この楽譜は全音版の「ソナチネアルバム」です。「みんなのソナチネ」コーナーのために弾いてた曲ですし、そりゃー「ソナチネアルバム」使わないとね♪

しかしこの幅広いスラーは、モーツァルトより後の時代のどっかの誰かさんがつけたもので、モツ様の意図(弾き方)とは違うらしい、ってのはなんとなく知ってはいたんだけどね…

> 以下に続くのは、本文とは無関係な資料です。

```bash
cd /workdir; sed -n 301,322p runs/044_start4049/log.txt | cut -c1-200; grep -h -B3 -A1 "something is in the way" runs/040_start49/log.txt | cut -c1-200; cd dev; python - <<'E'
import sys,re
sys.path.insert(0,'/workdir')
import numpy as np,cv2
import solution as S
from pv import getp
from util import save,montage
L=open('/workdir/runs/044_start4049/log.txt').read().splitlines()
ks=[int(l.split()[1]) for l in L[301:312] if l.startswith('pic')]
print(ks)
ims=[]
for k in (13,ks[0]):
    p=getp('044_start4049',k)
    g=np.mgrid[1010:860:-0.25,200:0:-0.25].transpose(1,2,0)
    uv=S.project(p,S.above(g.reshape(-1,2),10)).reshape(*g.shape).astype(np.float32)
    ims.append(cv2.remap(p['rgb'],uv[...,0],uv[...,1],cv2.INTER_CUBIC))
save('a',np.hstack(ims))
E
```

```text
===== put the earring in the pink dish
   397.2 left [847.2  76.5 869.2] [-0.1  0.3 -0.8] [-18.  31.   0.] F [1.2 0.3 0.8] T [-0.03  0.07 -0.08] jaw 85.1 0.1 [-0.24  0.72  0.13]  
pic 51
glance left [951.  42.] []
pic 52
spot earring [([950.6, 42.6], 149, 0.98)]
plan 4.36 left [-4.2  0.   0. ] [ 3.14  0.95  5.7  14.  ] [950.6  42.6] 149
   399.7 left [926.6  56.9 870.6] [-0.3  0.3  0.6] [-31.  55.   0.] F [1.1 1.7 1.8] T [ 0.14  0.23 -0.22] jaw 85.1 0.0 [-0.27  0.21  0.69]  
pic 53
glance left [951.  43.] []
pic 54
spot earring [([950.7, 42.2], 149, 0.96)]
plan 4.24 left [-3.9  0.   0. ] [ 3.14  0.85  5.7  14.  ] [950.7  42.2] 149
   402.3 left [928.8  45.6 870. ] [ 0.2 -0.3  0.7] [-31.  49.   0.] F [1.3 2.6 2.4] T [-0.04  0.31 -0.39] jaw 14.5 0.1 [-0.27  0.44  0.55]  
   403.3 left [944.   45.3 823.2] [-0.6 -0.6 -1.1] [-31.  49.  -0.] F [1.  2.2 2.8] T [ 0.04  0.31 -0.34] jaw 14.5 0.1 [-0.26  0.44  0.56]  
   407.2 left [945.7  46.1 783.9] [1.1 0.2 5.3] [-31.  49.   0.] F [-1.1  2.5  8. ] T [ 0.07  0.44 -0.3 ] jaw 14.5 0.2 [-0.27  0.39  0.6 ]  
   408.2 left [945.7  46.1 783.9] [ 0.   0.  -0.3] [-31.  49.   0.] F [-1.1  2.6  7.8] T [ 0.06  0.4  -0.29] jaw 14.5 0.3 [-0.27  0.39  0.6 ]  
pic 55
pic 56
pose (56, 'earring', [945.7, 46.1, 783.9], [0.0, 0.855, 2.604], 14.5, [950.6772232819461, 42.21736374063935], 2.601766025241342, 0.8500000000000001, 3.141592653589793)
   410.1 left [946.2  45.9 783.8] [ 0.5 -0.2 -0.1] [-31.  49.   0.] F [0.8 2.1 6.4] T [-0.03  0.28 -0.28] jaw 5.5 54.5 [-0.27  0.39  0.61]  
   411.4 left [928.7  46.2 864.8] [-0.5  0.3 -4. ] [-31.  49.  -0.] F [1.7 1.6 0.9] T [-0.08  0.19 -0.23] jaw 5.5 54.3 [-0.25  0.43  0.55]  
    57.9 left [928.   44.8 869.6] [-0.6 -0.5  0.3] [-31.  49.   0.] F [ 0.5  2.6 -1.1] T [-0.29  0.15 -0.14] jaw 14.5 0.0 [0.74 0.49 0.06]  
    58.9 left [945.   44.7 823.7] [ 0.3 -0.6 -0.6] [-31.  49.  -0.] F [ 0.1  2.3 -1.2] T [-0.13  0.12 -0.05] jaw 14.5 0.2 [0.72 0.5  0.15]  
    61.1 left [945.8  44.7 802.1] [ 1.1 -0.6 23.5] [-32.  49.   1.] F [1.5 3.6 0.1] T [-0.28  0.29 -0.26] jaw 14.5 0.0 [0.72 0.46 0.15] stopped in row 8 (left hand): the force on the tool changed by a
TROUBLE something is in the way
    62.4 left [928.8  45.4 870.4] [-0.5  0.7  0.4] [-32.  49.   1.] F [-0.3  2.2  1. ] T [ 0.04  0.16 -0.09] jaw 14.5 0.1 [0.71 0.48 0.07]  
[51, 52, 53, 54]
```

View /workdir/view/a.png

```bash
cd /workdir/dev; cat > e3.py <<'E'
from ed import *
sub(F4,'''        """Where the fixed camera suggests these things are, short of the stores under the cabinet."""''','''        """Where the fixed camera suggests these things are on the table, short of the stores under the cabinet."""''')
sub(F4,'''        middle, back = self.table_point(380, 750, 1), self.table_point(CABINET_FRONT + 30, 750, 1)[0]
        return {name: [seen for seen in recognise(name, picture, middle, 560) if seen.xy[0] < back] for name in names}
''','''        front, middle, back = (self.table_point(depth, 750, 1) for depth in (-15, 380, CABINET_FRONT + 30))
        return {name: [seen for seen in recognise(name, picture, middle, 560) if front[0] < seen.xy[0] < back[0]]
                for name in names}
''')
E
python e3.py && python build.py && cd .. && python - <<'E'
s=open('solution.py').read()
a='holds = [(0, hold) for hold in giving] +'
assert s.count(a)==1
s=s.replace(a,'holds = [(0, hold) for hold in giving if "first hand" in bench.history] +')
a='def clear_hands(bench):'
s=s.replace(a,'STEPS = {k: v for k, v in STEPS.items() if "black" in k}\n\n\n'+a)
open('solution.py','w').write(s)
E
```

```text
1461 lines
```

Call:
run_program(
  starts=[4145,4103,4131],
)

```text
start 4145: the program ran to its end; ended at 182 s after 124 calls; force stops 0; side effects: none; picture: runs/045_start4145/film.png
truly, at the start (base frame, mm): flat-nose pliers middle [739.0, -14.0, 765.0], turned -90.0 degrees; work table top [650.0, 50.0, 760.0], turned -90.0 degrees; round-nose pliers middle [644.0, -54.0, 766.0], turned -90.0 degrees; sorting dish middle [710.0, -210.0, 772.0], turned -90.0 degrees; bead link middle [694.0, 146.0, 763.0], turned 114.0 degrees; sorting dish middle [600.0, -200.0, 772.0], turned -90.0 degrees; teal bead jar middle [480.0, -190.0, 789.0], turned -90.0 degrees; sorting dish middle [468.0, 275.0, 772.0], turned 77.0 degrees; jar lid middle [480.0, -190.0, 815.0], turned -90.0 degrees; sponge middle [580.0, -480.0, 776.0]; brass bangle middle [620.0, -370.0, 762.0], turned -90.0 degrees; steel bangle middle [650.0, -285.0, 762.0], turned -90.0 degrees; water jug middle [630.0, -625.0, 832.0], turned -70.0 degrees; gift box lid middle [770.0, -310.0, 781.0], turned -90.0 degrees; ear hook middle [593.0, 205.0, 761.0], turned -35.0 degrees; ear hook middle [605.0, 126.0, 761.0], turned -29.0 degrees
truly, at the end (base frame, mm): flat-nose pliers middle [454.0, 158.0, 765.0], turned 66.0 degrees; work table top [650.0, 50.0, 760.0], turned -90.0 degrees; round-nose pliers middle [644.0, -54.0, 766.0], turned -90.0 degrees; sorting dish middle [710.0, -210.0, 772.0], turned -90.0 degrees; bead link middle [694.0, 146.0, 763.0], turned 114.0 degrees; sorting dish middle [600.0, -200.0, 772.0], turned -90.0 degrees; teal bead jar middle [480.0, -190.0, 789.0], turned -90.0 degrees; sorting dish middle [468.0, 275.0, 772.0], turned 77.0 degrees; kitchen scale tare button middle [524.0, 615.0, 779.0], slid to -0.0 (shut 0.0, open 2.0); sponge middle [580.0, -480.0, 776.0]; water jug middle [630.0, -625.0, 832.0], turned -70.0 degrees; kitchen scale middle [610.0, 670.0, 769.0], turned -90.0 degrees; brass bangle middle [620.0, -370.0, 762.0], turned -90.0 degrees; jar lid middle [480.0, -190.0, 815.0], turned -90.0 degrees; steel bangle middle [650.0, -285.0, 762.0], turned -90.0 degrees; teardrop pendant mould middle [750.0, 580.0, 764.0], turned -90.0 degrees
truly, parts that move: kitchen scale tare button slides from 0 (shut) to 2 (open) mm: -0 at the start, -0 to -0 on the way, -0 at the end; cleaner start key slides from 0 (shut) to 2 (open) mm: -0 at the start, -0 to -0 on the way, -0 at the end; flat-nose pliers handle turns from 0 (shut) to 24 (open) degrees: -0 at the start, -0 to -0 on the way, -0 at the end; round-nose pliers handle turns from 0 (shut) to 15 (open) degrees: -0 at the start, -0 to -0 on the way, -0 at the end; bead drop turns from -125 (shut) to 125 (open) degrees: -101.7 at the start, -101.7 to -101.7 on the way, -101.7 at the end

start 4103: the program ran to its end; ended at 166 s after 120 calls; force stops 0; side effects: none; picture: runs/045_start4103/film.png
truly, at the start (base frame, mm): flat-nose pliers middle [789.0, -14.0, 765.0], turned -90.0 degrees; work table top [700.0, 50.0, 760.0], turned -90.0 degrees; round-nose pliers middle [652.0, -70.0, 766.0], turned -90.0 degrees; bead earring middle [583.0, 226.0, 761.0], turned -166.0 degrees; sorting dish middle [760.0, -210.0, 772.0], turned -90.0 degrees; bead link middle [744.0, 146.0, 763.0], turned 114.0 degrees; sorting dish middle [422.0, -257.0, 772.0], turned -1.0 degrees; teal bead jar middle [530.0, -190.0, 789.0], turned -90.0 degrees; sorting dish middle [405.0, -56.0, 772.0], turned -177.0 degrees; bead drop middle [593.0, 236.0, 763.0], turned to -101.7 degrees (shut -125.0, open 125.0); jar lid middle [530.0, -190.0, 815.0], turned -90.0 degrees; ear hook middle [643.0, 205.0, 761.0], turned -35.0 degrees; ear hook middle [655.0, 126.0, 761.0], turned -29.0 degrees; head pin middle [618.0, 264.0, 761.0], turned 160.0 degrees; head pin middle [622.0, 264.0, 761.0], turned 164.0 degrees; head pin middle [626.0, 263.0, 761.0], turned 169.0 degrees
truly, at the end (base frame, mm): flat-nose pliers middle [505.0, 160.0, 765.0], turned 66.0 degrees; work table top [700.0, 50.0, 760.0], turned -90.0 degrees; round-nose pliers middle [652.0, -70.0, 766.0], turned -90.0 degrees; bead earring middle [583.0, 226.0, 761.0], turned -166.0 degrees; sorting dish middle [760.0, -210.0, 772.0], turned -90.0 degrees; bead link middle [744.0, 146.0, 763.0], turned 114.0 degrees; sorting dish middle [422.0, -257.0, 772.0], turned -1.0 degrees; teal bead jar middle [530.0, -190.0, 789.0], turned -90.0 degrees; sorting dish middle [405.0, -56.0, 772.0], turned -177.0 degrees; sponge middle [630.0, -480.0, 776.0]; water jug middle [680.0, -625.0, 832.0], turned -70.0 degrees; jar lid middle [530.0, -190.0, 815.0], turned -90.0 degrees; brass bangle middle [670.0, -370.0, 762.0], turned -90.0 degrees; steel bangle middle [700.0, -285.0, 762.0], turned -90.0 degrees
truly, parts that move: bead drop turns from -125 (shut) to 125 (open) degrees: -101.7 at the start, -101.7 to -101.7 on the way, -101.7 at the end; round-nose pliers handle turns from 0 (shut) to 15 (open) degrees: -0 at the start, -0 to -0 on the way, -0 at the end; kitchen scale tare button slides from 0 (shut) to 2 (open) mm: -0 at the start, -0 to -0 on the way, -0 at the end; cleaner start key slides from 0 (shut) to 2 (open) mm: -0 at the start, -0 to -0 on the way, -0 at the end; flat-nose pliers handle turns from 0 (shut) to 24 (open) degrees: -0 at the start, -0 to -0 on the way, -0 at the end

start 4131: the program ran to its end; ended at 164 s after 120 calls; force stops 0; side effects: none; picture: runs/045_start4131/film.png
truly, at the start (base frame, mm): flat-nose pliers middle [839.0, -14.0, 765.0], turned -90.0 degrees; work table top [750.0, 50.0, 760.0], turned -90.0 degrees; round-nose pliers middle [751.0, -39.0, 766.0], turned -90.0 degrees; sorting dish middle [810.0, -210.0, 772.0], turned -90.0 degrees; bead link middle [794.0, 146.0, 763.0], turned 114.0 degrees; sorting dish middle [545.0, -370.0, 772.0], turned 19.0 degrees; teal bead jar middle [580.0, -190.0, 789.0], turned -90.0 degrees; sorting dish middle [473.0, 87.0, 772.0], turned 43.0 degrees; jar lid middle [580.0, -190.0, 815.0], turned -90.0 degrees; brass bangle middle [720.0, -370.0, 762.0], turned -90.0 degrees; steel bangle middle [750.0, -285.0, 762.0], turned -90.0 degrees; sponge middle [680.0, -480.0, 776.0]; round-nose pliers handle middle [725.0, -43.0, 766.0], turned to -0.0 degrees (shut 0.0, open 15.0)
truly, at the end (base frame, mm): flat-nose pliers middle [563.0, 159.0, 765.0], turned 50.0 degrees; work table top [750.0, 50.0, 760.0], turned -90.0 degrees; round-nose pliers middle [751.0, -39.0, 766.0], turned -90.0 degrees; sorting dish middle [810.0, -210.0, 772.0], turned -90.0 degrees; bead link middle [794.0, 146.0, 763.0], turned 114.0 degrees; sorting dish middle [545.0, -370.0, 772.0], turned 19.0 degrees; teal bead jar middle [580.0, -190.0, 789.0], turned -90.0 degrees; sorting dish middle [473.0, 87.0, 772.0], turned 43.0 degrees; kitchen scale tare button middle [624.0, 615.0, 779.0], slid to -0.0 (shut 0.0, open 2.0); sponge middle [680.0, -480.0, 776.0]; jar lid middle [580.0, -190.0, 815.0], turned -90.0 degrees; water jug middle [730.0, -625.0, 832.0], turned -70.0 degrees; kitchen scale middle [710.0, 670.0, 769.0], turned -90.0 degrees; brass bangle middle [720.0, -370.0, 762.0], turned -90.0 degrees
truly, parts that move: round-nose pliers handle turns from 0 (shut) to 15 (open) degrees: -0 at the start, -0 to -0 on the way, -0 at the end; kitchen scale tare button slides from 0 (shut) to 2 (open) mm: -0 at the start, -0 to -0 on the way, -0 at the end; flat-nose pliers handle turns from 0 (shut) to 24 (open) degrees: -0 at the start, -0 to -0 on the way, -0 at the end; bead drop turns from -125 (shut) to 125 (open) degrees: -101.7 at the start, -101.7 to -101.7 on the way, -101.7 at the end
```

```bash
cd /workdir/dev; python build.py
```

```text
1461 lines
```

先日汐留ベヒシュタインサロンに行ったとき、平積みになってたムック
「フォルテピアノから知る古典派ピアノ曲の奏法」(音楽之友社)
を買いました。この中にこのモツソナのことが詳しくでていて、問題の冒頭部分は
「ド/ミ/ソ/シードレド」
(/はアーティキュレーション指示)
となっていました。

アーティキュレーションって言葉、私はピアノ的にはあんまり馴染みがないんだけど、
昔、フルートやってたときはよく使っていました。フルート業界でアーティキュレーションといえば、要するに舌を使って「トゥートゥートゥー」ってするかどうか(タンギング)ってことで、これを考えないでフルート吹く人はさすがにいない。

ピアノではあまり聞かないような気がするけど…

【アーティキュレーション】音をつなげる、切るなどの処理のしかたを「アーティキュレーション」といいます。英語のartiulateは「明確に発音する」の意味。拍節感や音の優劣関係に基づき、「話すように」演奏することは、18世紀の音楽のもっとも重要な奏法の一つでした。(上述のムックより)

それと、おぉぉぉと思ったのは

【ノート・イネガル】フランス語で「不均等な音符」の意。バロック時代のフランスの演奏習慣で、均等な音価で書かれた二つの音符を「長め-短め」または「短め-長め」のように不均等に演奏します。(略)長短の比率に決まりはなく、テンポや曲想に応じて奏者が判断して演奏します。(上述のムックより)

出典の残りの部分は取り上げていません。